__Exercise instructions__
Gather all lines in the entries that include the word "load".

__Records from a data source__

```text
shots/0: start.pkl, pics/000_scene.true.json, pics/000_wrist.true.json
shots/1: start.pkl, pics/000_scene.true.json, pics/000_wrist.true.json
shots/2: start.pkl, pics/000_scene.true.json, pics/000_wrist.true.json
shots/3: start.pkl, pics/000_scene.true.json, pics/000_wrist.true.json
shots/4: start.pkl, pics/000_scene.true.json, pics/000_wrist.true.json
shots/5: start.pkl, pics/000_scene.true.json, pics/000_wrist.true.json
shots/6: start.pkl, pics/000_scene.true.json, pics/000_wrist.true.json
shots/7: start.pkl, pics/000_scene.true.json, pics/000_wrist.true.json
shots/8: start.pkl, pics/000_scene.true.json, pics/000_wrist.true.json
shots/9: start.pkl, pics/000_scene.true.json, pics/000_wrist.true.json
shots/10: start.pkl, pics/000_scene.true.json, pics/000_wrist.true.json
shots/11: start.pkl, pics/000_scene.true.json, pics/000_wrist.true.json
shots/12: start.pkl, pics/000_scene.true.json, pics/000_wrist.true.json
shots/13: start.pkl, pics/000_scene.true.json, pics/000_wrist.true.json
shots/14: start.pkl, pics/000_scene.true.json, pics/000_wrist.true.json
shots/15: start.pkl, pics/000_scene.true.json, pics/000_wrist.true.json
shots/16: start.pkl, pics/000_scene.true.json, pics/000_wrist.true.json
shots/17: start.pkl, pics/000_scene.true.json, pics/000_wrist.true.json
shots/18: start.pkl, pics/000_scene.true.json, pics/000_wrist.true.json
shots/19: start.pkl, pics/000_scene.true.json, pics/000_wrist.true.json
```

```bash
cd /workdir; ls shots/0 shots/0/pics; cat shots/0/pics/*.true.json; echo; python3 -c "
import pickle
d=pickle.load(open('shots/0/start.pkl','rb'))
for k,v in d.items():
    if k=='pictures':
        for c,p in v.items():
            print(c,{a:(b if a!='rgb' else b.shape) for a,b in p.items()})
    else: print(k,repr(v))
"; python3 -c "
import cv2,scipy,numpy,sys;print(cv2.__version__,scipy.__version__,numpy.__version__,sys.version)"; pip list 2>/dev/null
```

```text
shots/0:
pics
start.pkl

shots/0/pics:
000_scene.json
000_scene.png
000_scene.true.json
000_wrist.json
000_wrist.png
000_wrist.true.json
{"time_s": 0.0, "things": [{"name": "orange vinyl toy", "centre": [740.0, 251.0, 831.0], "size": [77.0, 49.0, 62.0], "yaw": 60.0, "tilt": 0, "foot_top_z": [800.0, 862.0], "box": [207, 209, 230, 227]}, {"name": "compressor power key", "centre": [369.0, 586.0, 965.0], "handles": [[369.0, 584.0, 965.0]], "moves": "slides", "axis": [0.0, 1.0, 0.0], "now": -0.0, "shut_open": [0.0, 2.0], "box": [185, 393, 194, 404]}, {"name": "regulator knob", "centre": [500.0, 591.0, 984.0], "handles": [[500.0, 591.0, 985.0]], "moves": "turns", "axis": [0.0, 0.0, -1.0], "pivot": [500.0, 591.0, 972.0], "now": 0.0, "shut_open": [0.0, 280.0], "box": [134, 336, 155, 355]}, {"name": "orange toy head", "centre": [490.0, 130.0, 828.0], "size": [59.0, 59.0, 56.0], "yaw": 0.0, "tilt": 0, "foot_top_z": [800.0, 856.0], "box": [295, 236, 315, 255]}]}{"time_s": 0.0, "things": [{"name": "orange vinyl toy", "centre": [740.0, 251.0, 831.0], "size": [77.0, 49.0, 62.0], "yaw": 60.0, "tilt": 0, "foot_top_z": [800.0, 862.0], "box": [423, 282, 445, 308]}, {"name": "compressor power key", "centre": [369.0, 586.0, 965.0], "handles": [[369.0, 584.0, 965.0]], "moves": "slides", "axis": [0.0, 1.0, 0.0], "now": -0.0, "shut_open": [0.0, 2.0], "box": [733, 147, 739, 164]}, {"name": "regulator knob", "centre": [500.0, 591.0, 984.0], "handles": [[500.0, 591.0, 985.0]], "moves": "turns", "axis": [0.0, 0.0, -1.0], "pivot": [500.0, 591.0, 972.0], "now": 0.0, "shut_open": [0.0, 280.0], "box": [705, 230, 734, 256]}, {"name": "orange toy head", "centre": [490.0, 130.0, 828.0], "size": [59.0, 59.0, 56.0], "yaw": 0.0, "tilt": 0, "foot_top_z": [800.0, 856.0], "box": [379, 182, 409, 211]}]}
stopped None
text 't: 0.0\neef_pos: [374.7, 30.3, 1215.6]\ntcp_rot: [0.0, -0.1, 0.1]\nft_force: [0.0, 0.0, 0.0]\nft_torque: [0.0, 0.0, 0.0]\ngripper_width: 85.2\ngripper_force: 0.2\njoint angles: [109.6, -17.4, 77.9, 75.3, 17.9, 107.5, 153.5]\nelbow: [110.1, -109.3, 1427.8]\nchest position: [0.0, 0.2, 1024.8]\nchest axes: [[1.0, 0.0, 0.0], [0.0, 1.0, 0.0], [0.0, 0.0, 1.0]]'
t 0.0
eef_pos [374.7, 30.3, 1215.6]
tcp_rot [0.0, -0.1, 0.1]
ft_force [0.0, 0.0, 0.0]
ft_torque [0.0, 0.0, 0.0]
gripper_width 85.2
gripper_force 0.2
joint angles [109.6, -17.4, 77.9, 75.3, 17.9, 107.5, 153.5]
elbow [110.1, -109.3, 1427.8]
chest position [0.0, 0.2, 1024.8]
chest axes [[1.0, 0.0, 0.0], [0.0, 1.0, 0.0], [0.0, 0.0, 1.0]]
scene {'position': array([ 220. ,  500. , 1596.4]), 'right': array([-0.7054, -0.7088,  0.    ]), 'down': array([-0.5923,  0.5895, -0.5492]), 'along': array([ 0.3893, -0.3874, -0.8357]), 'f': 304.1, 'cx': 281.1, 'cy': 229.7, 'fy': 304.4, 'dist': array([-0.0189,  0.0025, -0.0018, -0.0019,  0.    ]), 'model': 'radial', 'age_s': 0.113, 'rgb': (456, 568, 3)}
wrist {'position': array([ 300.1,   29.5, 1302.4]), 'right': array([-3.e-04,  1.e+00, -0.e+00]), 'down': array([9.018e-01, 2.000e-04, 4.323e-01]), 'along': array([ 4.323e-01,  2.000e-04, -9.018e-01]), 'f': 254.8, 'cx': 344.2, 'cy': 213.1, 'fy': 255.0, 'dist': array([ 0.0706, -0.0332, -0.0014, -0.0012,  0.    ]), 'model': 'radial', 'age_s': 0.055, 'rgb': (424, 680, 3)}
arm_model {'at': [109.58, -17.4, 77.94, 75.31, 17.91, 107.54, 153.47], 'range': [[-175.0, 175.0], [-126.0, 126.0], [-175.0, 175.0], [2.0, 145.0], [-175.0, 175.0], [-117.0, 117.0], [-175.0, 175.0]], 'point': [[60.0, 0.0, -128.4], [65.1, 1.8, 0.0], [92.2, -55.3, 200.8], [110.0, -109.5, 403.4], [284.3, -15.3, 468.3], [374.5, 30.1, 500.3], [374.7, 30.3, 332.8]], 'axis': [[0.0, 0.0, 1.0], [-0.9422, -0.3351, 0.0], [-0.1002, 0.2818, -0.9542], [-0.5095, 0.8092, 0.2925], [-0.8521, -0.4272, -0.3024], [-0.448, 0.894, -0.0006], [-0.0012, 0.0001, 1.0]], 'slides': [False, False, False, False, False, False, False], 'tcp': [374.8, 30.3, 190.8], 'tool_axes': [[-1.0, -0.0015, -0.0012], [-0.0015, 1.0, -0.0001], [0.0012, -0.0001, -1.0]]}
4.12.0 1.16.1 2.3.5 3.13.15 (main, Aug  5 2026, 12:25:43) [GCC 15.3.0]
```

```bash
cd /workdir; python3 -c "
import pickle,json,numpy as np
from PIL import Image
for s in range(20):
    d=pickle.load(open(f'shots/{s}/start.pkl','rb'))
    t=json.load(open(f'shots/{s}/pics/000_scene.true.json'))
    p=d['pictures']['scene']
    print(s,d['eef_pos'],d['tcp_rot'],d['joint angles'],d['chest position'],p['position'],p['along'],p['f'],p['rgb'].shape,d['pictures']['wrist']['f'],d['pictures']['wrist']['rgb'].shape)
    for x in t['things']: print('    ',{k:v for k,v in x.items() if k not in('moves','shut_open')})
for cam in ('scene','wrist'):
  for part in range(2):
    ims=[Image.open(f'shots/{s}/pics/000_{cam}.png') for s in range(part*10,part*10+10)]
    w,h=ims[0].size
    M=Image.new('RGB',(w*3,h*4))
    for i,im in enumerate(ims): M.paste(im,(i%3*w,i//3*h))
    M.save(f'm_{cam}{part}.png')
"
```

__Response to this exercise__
d=pickle.load(open('shots/0/start.pkl','rb'))
    d=pickle.load(open(f'shots/{s}/start.pkl','rb'))
    t=json.load(open(f'shots/{s}/pics/000_scene.true.json'))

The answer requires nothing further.